Soon Sam Kofsky found himself faced with daily radiation therapy and then intravenous chemotherapy which the late Senator Hubert H. Humphrey had once referred to during a TV interview as "bottled death!" For graduate student it was devastating treatment routine. He felt that his body being assaulted, burned, and poisoned.
To sustain himself through chemotherapy, and to believe that he was doing something positive to help himself, Mr. Kofsky took up exercise of the aerobic type. Aerobics is the steady state of exercising which, when performed over a period of months or years, develops the cardiopulmonary system's ability to take in and utilize more oxygen. This elevated amount of "oxygen uptake" increases cellular metabolism of oxygen molecules as nutrients. Besides competitive team sports such as football, basketball, racquetball and tennis, aerobic exercises include speed walking, running, sustained jogging, swimming, rowing, bicycle riding, calisthenics performed in a specific time frame, and rope jumping.

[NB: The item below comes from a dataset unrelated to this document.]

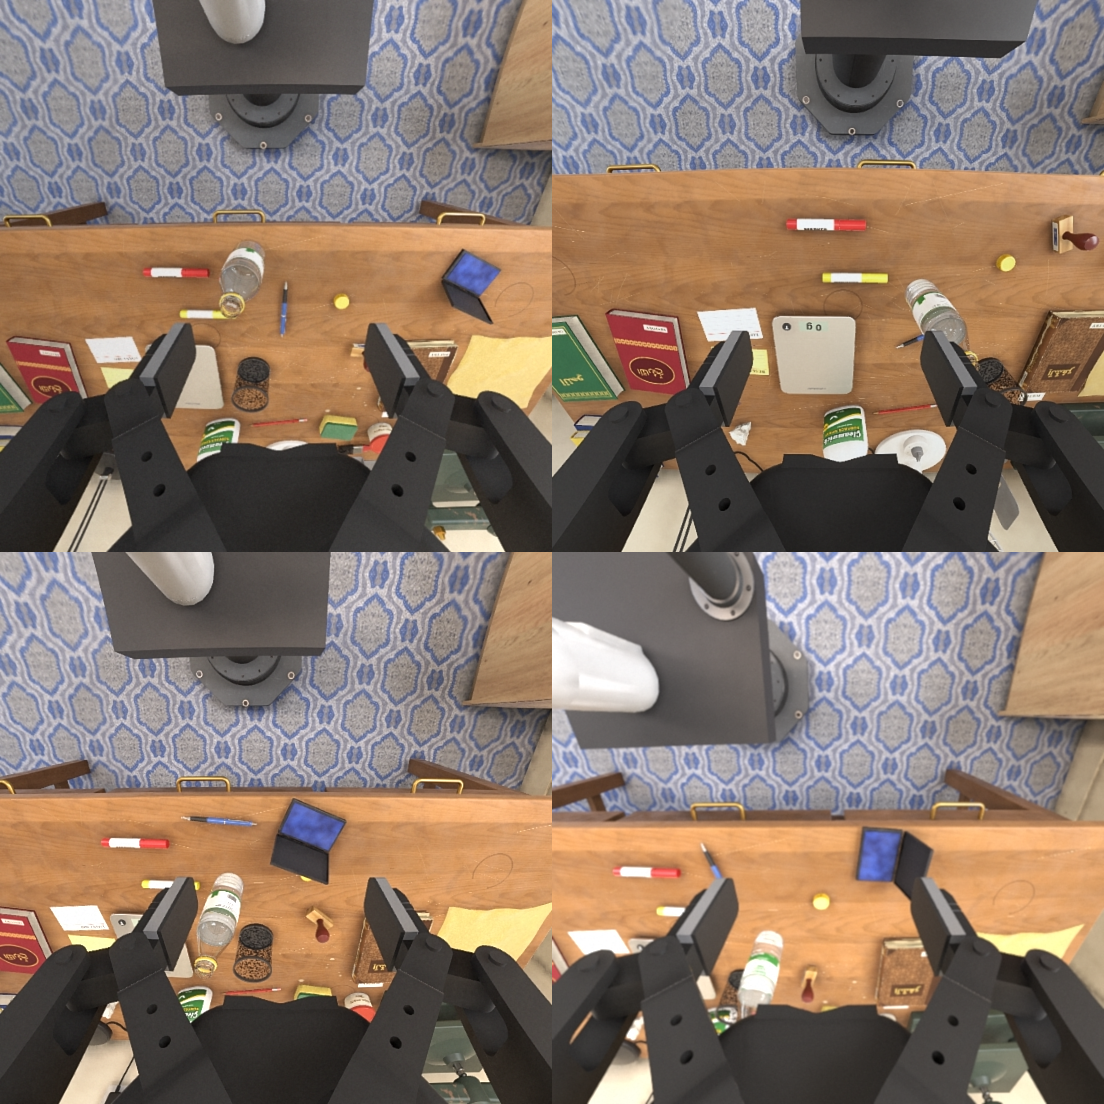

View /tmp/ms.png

As it happens, Mr. Kofsky became intrigued with rebounding, which is similar to jumping rope except that it's performed on a kind of mini-trampoline (see Photograph 1). Since the jumping surface of a rebounding device has cushioning spring to it, any jarring to one's ankle joints, knees, and back is removed. While rebounding, too, a person can work out outdoors or indoors and simultaneously speak on the telephone, watch television, listen to music, and do other things. Jumping on the mini-trampoline is the ultimate aerobic exercise able to be performed anywhere, even in hotel rooms with a carryon, foldable-type rebounding device As he was being treated with toxic chemicals, Mr. Kofsky engaged in rebounding for his health several hours every day, including 60 minutes before breakfast, lunch and dinner. Whenever possible, he carried his rebounding device out-of-doors to bound under the trees. Also he ate a nutritious diet, took supplements, and engaged in other exercises for diversity. At regular intervals he swam a full mile at the local health club, furiously punched the heavy bag, and ran a consistent six-minute mile over a ten-mile course. His weight plummeted 36 pounds from a high of 193 not from cancer, but from his strenuous amount of daily exercising.
The exercise was good psychologically for Mr. Kofsky, since so much activity had him believing that he was "winning" his battle against cancer. Philosopher Michael Novak has described winning as "a form of thumbing one's nose, for a moment, at the cancers and diseases that, in the end, strike down all of us." The patient pushed himself harder each day. By the end of a year, he had doubled his daily rebounding time and was seemingly able to go into a meditative state even as he bounced on the device. Mr. Kofsky additionally increased the number of swimming laps, miles run, and time punching the bag. He gained a new confidence.
Since he needed to research his Ph.D. thesis, later the student was forced to drop back on his two more time-consuming sports at the gym and swimming pool. But he never diminished the amount of his jumping for health, because he traveled with a portable rebounder which folded into its own airplane carryon bag.
I met Sam Kofsky 120 feet below the ocean's surface at Grand Cayman Island when we buddied during a morning scuba dive on the North Wall's underwater drop off. Returning aboard our dive boat, he enthusiastically told me of his involvement with rebounding. I told him then of my having authored a book on the same subject. We met often during that vacation trip and spoke about other alternative methods of healing. Our conversations took place in January 1995, and we've stayed in touch since. Kofsky, now age forty-two, had already lived well past his prior dire prognosis. He attributed the circumstance of his thriving to his jumping for health and life.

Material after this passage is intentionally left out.